Consultant - Multi-disease AI-Based Early Warning System

Remote US
IMACS /
Contract /
Remote
The Institute for Health Modeling and Climate Solutions (IMACS) is a global center of excellence at the intersection of climate change, health, and technology, under the Forecasting Healthy Futures (FHF) initiative launched by Malaria No More.
 
We are seeking a highly qualified and domain-experienced Consultant to support the development and deployment of the Multi-disease AI-Based Early Warning System for the ClimateSmart Indonesia initiative, funded by the Patrick J. McGovern Foundation and our multi-country project in collaboration with The Global Fund and The Task Force for Global Health. The Consultant will assist in finalizing country profiling reports, drafting technical documentation, tailoring AI codebases for country-specific requirements, developing training materials, and providing on-site training to Ministry of Health officials and public health managers, initially in Bangladesh, with potential deployments in other countries.

Key Responsibilities:


    • 1. Country profiling & technical documentation:

    •  Assist in detailed country profiling to gain insights into disease patterns, surveillance frameworks, and technological infrastructures of project countries.
    • Draft comprehensive technical documentation, including data integration strategy, AI model architecture, and system workflows.
    • Work in conjunction with the IMACS team to tailor the codebase for four countries in the Early Warning Surveillance project.
    • Maintain GitHub repositories to enable efficient version control and collaborative development.

    • 2. Customization & implementation:

    • Refine local epidemiological and climate data-driven AI-based predictive modeling techniques.
    • Ensure algorithm customization aligns with country-specific public health data regulations.
    • Assist in validation and optimization of outputs from the AI system by working closely with technical teams.
    • Participate in the design of front-end interfaces to enhance interactive disease monitoring dashboards.
    • Develop cloud-native applications to implement scalable and efficient disease EWS systems.

    • 3. Training & capacity building:

    • Prepare training materials (presentations, manuals, SOPs) focusing on Ministry of Health officials and public health managers.
    • Conduct in-person and virtual training sessions to ensure effective system adoption and utilization.
    • Provide technical guidance and troubleshooting support post-training to address implementation challenges.

    • 4. Stakeholder Engagement & Knowledge Transfer:

    • Engage with project stakeholders for the smooth deployment of EWARS systems.
    • Develop policy briefs and strategic recommendations to enhance AI-driven EWS frameworks.

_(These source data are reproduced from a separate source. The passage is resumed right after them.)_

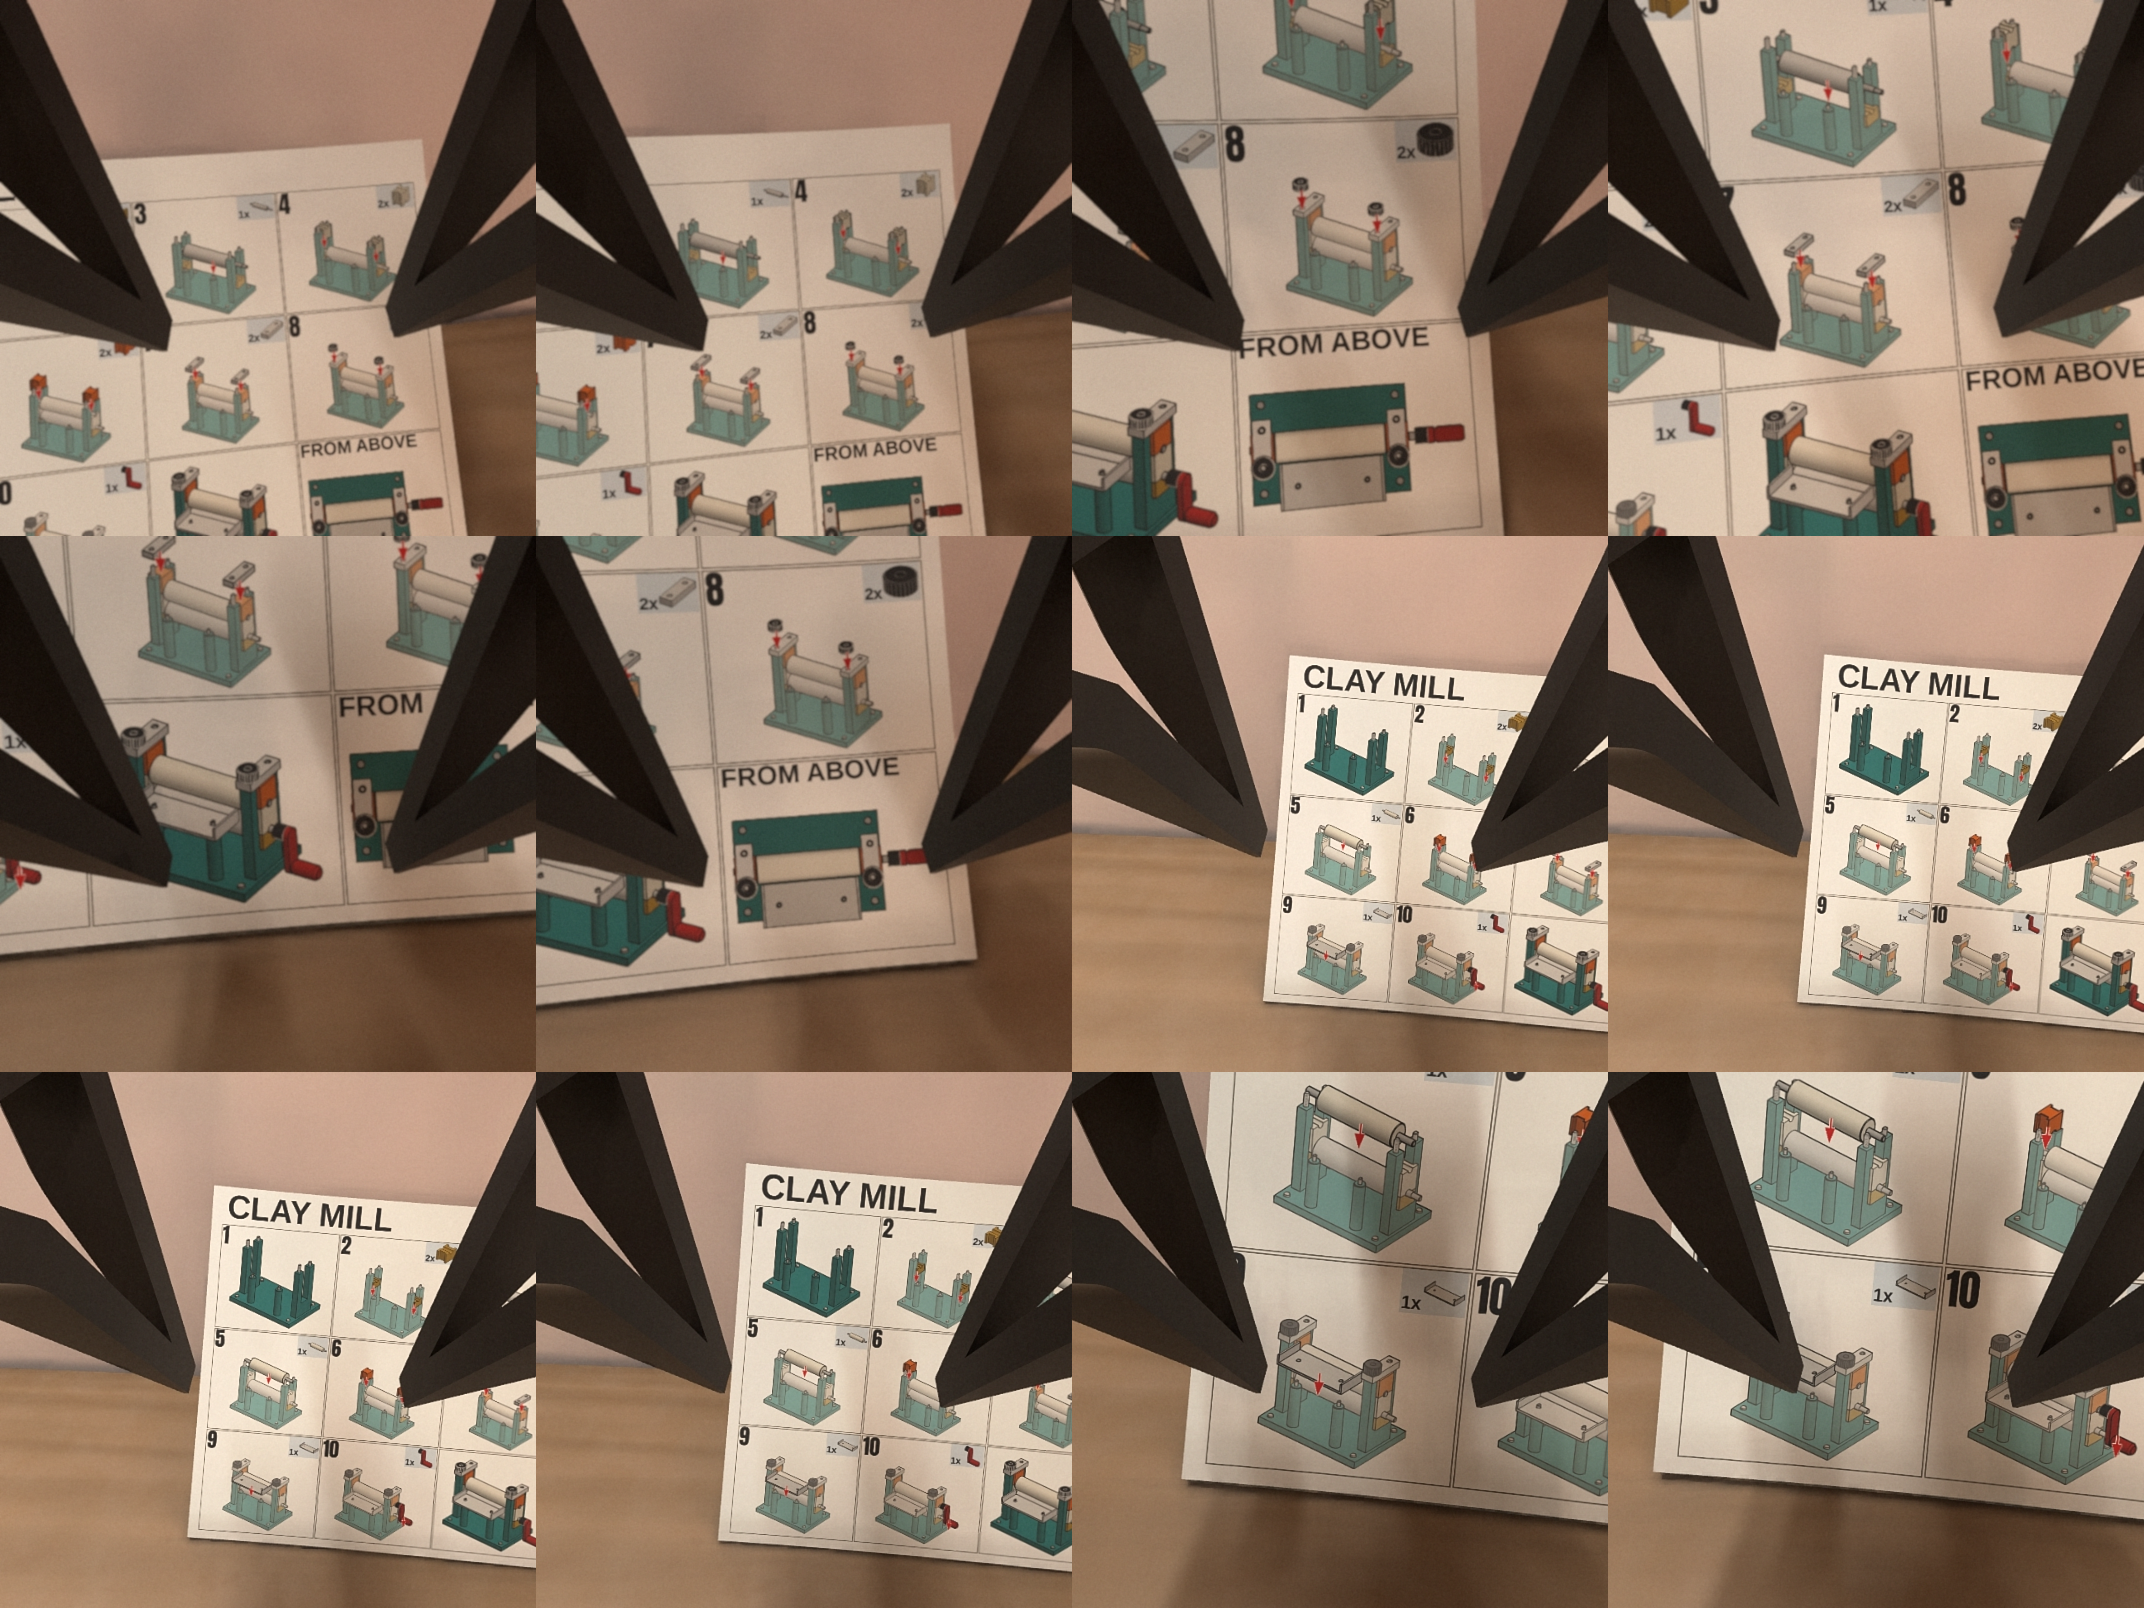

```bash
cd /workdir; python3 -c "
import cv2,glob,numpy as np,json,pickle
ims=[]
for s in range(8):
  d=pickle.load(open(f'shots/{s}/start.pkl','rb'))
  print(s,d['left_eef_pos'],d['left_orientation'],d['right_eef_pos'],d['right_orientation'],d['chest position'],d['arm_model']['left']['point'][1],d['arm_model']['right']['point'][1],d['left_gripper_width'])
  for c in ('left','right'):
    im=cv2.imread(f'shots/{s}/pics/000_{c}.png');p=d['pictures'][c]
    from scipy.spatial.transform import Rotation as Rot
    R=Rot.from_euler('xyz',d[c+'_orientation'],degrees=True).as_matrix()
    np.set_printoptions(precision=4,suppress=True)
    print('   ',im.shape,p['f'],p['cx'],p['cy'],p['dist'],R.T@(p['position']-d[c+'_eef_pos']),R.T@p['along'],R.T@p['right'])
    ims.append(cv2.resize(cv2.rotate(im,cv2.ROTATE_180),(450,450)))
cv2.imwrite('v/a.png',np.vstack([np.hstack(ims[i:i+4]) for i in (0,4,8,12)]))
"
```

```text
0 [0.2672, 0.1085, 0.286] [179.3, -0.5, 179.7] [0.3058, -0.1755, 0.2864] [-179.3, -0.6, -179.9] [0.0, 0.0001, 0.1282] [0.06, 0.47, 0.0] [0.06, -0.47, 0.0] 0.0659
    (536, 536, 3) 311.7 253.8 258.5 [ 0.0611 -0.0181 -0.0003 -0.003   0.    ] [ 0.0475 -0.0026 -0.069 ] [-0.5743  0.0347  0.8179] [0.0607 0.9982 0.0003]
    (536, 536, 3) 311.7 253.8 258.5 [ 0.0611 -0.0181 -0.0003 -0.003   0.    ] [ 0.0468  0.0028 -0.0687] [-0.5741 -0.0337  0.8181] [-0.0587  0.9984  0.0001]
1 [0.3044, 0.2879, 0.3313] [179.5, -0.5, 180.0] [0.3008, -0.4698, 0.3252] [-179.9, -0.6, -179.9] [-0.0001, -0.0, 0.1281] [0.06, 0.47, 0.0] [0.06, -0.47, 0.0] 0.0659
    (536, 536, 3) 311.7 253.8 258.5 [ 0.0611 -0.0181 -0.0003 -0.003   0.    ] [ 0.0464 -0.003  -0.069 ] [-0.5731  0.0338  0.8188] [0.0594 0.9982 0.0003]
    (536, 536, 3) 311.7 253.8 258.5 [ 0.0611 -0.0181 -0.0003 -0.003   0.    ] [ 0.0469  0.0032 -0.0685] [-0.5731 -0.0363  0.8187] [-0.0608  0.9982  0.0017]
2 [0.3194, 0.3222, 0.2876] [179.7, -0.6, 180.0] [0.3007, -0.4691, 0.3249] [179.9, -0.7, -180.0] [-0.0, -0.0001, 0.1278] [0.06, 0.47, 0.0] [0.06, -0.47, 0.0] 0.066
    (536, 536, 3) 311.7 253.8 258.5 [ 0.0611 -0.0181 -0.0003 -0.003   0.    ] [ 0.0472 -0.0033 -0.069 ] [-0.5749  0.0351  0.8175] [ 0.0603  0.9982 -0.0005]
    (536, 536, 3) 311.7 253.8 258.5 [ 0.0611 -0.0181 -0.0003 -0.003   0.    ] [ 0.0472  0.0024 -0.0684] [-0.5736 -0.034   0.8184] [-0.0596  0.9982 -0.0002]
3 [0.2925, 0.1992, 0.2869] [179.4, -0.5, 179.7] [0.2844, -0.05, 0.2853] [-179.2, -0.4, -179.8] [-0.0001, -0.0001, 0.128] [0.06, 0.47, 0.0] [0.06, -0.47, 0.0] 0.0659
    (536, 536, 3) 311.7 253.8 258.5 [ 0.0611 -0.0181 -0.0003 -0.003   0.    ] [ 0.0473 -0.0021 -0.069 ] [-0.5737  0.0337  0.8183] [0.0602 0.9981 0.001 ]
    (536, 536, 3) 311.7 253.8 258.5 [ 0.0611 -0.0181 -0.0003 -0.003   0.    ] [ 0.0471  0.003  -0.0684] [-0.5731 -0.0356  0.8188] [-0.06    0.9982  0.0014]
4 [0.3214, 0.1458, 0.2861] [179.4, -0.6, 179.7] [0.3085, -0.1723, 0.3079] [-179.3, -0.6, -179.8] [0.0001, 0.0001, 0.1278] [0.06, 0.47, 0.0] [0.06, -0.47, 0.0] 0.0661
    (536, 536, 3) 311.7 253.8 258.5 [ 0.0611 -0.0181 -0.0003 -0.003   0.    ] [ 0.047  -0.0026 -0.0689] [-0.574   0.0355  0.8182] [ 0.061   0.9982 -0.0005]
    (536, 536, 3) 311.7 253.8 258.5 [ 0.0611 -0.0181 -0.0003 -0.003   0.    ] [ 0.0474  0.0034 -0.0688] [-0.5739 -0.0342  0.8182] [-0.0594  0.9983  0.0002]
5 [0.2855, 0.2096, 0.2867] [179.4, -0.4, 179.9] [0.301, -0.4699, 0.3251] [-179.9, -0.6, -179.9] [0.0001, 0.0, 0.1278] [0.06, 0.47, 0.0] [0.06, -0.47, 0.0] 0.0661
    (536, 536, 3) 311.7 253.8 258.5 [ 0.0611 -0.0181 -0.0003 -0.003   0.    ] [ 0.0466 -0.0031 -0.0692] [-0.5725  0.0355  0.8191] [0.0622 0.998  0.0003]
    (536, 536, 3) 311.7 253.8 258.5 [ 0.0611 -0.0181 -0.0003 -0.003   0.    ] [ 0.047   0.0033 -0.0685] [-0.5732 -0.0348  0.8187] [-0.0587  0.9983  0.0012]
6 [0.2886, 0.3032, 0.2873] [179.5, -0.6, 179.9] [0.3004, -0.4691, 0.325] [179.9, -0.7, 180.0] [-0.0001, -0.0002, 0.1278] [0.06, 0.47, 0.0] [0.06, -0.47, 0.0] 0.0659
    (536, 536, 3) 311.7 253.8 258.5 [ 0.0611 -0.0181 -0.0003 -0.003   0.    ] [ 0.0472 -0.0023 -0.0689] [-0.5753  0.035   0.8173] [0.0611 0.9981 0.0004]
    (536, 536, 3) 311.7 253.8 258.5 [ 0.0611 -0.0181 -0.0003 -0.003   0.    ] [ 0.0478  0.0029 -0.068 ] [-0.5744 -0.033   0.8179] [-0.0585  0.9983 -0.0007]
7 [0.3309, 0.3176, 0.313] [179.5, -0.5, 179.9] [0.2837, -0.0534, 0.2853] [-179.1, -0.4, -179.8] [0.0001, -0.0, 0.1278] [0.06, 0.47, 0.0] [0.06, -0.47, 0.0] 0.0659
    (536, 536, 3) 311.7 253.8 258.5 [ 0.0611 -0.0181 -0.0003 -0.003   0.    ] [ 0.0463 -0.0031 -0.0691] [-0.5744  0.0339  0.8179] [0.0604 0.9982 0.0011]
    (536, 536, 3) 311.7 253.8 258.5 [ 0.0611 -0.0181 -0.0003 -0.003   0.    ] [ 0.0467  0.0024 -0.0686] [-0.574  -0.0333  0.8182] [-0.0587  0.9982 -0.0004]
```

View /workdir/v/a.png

Required Qualifications & Experience:

    • Master's or PhD in Public Health, Epidemiology, Data Science, Computer Science, or related fields.
    • Proficiency in Python, React, and other programming languages is essential.
    • 5+ years of experience in digital health projects, disease surveillance, or health informatics.
    • Hands-on experience with AI/ML model implementation and customization in a healthcare setting.
    • Experience in training and capacity building for government or healthcare professionals.
    • Prior experience with BI frontend development is a plus.
    • Expertise in deploying and managing cloud-native applications for large-scale AI-driven solutions is preferred.
    • Familiarity with GitHub for version control and collaborative software development.

Key Competencies:

    • Excellent technical writing and documentation skills.
    • Ability to communicate complex AI concepts to non-technical stakeholders.
    • Proven ability to work in a multicultural, cross-functional team.
    • Strong project management skills with attention to detail.
    • Willingness and ability to travel for on-site training and stakeholder engagement.
$2,500 - $5,000 a month
Malaria No More is an equal opportunity employer. We encourage applicants of all backgrounds to apply and do not discriminate based on race, color, religion, gender, national origin, age, disability, or any other protected characteristic.